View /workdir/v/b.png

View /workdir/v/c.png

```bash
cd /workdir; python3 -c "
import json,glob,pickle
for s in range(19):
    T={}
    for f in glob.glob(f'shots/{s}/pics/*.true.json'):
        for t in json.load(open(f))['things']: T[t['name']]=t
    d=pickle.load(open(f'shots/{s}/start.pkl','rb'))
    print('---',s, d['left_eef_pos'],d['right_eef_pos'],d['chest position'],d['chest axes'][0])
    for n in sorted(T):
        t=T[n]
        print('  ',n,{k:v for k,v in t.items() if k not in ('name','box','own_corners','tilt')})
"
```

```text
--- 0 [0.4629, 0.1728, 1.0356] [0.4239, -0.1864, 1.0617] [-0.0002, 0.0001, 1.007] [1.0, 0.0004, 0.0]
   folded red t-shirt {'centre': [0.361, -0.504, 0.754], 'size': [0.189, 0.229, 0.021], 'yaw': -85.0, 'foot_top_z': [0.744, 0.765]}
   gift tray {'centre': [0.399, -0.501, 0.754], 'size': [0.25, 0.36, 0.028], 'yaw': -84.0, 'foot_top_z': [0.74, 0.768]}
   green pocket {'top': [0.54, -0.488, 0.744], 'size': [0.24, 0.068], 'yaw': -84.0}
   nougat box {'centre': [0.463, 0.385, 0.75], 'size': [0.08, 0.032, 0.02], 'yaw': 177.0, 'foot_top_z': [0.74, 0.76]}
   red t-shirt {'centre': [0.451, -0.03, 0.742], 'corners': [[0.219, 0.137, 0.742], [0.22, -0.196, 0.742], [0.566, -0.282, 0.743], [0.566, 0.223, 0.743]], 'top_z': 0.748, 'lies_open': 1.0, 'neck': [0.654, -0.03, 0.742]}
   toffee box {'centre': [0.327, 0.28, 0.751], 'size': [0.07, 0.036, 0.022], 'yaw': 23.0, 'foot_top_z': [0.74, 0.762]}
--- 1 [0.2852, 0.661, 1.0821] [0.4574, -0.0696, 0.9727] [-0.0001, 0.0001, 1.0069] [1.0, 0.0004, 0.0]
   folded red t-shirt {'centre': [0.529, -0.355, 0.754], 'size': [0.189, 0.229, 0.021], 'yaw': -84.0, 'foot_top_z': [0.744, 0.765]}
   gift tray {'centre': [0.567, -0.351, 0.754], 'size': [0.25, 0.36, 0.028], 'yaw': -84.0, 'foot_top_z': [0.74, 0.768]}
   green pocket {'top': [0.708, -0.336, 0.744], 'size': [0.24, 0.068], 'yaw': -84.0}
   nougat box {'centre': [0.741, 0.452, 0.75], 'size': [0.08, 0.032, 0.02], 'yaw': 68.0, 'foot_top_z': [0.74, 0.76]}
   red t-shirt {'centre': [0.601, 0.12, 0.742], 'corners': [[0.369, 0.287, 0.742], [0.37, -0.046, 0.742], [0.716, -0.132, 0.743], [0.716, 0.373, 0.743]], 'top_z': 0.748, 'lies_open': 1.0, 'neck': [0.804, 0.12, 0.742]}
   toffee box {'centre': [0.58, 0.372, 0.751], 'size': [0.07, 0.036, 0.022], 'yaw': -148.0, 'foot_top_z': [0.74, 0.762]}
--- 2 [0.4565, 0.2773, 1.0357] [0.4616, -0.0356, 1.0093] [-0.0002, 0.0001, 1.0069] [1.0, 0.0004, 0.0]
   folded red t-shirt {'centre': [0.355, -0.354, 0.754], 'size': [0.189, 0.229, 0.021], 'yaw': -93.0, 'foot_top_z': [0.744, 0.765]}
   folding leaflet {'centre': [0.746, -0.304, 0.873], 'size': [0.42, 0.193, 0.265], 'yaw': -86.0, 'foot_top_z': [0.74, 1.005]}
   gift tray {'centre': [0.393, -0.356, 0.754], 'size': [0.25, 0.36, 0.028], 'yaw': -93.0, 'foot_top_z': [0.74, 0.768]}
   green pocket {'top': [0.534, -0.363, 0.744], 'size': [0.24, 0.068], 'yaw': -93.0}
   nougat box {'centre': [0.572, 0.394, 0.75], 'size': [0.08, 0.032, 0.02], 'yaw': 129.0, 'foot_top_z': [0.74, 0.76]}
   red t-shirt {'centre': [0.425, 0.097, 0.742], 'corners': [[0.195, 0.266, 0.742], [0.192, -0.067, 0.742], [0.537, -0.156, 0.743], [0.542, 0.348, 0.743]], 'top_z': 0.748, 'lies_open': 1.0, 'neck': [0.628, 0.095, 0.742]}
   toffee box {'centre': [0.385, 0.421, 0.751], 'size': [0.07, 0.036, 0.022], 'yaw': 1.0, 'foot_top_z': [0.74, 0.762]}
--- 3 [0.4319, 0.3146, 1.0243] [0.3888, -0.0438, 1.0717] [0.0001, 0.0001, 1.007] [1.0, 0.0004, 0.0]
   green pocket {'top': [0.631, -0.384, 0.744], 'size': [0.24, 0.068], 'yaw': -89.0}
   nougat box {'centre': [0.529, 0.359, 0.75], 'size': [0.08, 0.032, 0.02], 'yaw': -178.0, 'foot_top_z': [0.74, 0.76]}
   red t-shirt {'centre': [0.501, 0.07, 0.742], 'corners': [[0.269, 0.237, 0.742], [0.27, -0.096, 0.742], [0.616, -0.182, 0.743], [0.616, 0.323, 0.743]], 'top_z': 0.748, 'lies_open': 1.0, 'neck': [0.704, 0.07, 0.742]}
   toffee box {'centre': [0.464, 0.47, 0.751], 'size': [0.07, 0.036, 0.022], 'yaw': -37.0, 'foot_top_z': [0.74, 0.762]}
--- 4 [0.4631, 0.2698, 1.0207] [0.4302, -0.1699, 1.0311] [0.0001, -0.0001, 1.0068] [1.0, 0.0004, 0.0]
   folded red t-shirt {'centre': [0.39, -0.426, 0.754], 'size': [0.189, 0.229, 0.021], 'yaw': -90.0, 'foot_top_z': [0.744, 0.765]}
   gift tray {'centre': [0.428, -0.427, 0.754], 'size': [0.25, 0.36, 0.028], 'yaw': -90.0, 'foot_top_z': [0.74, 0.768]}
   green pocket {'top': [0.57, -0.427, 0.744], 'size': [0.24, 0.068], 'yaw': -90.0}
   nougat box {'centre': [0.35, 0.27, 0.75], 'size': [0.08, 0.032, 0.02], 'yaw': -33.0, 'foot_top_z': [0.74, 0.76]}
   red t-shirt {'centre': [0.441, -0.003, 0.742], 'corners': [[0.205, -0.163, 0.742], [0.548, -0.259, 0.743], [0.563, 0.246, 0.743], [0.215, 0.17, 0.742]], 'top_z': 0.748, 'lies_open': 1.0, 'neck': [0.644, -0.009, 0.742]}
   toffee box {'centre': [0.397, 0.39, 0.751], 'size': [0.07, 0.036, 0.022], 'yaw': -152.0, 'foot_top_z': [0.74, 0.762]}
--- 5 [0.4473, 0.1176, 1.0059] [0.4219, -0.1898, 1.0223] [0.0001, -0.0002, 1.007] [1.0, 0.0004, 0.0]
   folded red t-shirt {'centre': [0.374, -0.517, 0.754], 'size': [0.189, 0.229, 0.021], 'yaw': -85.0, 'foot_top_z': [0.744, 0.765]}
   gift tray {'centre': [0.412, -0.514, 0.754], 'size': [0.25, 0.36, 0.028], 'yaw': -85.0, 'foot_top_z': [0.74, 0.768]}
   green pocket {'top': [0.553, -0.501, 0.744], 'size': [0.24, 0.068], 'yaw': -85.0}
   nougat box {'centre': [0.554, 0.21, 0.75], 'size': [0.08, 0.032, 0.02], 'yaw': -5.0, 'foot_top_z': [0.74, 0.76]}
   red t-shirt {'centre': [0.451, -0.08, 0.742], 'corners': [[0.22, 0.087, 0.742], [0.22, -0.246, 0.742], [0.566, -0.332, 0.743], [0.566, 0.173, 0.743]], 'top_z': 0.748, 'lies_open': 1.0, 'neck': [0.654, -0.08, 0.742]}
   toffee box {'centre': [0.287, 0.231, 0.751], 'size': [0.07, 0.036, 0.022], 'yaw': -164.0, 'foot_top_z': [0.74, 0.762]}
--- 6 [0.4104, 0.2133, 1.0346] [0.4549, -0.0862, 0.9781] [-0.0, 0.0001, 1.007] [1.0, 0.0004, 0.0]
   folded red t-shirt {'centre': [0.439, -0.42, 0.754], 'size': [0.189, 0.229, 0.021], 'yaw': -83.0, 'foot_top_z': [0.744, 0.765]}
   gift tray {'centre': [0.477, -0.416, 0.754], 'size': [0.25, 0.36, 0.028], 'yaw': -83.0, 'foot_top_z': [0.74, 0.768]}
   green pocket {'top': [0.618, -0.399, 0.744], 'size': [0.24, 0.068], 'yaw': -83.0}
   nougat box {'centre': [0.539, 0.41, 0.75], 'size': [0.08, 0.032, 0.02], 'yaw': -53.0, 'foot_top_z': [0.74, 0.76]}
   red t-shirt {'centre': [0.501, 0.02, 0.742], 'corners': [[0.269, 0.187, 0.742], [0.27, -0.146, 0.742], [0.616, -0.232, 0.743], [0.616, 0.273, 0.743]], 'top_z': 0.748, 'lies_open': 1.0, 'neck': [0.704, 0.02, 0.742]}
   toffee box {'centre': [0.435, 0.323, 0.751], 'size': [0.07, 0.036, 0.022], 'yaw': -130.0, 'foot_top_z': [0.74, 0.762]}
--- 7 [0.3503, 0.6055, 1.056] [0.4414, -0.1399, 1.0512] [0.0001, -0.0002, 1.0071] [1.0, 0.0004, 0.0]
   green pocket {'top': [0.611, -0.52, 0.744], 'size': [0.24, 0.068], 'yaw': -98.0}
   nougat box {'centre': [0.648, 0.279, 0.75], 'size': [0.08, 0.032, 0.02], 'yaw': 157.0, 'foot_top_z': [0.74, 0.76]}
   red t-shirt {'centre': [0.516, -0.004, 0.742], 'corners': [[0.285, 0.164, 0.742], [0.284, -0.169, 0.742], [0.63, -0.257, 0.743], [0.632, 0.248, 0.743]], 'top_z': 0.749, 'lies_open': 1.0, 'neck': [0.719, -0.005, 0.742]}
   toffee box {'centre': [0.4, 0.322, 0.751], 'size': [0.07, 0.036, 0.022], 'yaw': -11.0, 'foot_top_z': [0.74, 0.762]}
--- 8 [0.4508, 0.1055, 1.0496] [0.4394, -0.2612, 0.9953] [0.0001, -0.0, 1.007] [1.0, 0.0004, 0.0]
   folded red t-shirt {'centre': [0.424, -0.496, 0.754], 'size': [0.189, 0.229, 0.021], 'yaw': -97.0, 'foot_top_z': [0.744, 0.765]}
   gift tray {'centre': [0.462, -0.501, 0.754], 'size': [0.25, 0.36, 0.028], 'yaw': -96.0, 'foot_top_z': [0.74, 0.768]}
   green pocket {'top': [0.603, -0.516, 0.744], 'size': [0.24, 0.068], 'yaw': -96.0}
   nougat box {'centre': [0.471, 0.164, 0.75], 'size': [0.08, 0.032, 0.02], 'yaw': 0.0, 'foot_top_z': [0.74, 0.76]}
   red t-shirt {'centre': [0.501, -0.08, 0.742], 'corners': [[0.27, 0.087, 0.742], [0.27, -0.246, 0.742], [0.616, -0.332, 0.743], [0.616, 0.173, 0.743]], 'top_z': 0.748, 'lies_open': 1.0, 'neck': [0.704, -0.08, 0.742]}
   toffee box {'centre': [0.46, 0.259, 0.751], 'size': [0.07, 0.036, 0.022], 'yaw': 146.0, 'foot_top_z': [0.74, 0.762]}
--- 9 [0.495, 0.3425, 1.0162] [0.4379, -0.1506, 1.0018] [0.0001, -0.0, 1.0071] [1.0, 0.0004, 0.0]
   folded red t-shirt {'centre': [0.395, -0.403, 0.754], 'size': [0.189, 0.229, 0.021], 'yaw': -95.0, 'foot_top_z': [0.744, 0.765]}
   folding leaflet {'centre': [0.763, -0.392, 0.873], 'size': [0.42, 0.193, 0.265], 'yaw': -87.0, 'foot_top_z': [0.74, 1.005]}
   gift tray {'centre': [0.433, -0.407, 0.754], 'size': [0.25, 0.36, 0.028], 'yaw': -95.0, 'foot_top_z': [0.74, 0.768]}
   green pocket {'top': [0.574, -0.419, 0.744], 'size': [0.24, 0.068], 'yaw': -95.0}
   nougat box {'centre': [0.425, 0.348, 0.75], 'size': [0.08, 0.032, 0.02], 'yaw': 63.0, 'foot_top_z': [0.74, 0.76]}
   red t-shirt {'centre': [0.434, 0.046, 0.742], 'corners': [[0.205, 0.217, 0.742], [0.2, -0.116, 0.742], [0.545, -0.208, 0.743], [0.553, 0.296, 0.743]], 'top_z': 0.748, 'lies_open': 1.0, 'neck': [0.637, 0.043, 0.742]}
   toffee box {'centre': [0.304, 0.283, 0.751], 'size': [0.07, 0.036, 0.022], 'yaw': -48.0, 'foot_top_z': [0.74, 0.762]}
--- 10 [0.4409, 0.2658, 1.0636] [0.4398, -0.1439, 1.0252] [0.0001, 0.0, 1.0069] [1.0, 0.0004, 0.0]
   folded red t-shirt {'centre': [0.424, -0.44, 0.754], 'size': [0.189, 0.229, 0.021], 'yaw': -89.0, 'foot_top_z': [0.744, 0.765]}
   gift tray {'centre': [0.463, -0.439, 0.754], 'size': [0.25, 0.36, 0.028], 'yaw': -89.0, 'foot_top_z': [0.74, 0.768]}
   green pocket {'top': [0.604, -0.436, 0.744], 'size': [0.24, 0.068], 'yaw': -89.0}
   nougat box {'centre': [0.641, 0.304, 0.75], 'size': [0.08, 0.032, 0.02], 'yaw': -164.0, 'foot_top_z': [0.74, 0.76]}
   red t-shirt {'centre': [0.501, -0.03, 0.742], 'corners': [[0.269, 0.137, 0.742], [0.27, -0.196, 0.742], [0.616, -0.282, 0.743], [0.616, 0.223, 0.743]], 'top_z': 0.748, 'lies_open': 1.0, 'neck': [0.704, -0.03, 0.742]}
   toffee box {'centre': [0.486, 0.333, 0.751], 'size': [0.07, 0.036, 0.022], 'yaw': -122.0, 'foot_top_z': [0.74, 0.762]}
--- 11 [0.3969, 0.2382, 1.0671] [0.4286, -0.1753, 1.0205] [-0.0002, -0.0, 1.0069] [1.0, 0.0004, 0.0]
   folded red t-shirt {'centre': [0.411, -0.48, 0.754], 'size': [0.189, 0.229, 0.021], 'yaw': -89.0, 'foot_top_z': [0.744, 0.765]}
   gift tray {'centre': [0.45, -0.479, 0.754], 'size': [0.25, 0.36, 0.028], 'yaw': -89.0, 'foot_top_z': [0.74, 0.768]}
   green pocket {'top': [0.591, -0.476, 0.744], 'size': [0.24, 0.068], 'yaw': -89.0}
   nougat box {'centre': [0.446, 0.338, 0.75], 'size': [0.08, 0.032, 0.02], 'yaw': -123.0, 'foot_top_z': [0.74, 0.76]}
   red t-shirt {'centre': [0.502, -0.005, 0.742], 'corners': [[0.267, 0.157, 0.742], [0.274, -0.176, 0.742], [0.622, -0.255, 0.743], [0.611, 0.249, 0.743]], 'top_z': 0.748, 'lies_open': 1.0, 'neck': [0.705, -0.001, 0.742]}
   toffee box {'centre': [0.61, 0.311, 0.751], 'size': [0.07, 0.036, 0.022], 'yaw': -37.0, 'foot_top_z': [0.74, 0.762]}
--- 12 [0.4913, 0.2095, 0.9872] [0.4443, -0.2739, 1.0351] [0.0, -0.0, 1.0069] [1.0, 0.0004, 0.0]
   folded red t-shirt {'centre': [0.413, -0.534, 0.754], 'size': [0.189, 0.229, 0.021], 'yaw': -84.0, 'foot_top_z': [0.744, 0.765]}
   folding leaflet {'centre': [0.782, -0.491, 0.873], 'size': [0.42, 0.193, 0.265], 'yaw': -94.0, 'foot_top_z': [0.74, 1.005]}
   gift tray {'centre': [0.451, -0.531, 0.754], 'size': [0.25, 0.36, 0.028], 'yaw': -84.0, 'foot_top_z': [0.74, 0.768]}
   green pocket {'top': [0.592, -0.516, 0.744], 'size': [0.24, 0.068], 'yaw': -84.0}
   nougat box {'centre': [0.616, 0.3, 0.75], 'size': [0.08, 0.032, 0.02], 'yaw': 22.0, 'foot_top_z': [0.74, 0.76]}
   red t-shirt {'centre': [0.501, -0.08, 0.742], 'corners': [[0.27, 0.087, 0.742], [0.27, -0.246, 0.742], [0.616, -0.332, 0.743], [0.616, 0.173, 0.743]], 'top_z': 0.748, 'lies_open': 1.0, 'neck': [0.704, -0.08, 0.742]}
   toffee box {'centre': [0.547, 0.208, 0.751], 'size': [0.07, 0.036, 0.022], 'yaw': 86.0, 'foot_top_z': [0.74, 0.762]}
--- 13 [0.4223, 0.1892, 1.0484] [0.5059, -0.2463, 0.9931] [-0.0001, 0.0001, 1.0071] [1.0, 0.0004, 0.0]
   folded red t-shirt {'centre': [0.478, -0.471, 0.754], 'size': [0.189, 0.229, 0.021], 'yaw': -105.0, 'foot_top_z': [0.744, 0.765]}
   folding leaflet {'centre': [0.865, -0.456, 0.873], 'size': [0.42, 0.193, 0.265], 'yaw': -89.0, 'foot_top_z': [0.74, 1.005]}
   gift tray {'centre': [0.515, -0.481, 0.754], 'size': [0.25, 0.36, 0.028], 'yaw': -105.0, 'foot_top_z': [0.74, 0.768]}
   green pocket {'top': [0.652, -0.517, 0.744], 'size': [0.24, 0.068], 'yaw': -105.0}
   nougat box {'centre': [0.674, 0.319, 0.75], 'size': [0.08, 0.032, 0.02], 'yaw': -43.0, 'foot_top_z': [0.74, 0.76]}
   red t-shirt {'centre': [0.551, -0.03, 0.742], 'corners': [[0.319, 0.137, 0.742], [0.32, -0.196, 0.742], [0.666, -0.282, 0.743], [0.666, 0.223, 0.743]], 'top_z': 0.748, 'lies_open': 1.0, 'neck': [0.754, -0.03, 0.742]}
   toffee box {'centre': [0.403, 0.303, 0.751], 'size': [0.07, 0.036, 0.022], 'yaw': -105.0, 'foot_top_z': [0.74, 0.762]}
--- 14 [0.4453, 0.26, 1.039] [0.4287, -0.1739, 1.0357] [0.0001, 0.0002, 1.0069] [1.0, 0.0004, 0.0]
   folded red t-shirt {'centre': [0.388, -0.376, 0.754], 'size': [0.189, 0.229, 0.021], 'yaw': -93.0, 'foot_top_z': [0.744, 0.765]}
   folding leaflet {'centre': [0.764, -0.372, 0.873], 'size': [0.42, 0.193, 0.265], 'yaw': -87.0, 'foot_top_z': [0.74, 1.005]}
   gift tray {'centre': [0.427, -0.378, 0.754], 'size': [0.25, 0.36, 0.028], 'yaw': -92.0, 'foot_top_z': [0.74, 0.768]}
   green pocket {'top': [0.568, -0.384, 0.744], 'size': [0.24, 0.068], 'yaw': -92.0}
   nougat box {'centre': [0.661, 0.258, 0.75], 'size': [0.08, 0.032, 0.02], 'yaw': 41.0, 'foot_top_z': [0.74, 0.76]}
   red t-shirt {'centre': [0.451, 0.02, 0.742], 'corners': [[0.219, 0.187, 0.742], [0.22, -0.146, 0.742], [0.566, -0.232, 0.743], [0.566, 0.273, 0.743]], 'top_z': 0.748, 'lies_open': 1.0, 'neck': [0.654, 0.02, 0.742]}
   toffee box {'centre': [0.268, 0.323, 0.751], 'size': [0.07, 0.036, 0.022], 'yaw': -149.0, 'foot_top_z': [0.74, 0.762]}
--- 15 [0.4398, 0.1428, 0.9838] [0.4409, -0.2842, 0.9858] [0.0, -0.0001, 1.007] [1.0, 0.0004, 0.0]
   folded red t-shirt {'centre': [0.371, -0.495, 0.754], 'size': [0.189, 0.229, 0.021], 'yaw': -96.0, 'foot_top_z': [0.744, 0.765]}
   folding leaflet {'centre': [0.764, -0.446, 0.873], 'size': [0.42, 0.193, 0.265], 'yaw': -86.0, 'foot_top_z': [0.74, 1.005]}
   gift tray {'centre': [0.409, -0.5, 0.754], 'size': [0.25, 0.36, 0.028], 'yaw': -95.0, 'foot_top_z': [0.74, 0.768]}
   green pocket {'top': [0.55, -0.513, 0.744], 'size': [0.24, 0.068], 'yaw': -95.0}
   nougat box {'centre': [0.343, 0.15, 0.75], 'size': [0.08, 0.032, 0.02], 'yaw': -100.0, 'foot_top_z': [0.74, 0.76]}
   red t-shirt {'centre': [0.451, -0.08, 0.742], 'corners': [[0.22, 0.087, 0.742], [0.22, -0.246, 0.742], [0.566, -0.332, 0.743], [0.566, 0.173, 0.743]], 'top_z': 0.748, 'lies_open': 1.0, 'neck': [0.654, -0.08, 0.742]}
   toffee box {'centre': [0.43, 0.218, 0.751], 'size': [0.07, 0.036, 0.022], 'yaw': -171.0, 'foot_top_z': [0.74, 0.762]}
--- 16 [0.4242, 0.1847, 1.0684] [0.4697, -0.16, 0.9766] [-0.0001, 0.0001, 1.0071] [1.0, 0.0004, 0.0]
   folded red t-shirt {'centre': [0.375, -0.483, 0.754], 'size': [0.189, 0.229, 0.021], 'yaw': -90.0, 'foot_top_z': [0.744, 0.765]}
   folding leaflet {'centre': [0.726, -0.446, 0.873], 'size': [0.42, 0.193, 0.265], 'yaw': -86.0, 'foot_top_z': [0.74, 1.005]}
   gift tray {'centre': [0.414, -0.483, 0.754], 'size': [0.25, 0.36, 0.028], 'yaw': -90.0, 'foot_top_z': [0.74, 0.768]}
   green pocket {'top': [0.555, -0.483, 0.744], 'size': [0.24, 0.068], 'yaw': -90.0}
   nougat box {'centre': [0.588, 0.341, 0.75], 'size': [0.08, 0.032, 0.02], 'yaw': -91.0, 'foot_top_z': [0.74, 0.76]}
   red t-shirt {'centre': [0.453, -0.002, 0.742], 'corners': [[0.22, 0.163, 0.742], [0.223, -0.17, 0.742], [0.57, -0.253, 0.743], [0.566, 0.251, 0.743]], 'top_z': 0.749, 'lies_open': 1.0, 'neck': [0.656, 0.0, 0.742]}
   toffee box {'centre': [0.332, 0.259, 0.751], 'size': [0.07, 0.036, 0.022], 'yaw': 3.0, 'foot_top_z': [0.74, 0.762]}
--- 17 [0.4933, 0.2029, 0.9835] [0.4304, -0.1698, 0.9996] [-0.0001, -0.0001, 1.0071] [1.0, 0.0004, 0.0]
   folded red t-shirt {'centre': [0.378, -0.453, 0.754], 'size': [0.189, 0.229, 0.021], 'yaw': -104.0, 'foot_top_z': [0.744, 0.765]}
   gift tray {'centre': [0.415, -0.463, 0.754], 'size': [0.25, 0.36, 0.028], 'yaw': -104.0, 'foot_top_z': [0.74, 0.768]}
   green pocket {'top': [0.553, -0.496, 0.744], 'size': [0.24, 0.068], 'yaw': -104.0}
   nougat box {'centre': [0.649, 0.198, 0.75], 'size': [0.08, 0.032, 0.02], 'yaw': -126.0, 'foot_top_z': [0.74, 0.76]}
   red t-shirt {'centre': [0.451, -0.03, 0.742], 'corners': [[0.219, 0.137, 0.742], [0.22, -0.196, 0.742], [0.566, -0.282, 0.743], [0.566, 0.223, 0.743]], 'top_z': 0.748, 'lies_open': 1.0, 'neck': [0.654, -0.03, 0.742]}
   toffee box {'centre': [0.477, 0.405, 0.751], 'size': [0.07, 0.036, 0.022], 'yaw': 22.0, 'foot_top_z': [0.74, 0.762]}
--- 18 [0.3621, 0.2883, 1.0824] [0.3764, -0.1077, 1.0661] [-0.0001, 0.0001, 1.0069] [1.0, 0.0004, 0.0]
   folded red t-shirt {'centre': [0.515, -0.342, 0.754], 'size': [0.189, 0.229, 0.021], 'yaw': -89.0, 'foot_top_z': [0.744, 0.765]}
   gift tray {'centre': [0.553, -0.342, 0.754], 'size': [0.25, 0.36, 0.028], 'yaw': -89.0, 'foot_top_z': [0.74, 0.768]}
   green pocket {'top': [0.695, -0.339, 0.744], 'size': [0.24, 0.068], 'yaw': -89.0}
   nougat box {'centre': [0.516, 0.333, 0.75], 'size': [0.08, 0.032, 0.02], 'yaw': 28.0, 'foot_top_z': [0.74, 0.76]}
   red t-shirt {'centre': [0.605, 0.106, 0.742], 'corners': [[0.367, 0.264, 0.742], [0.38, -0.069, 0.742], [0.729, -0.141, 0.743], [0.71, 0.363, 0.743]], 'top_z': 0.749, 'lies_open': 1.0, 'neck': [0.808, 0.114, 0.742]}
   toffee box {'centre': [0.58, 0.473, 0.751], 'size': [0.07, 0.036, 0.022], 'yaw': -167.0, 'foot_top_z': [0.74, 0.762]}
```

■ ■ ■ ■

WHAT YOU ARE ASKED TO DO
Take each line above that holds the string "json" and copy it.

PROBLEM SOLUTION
import json,glob,pickle
    for f in glob.glob(f'shots/{s}/pics/*.true.json'):
        for t in json.load(open(f))['things']: T[t['name']]=t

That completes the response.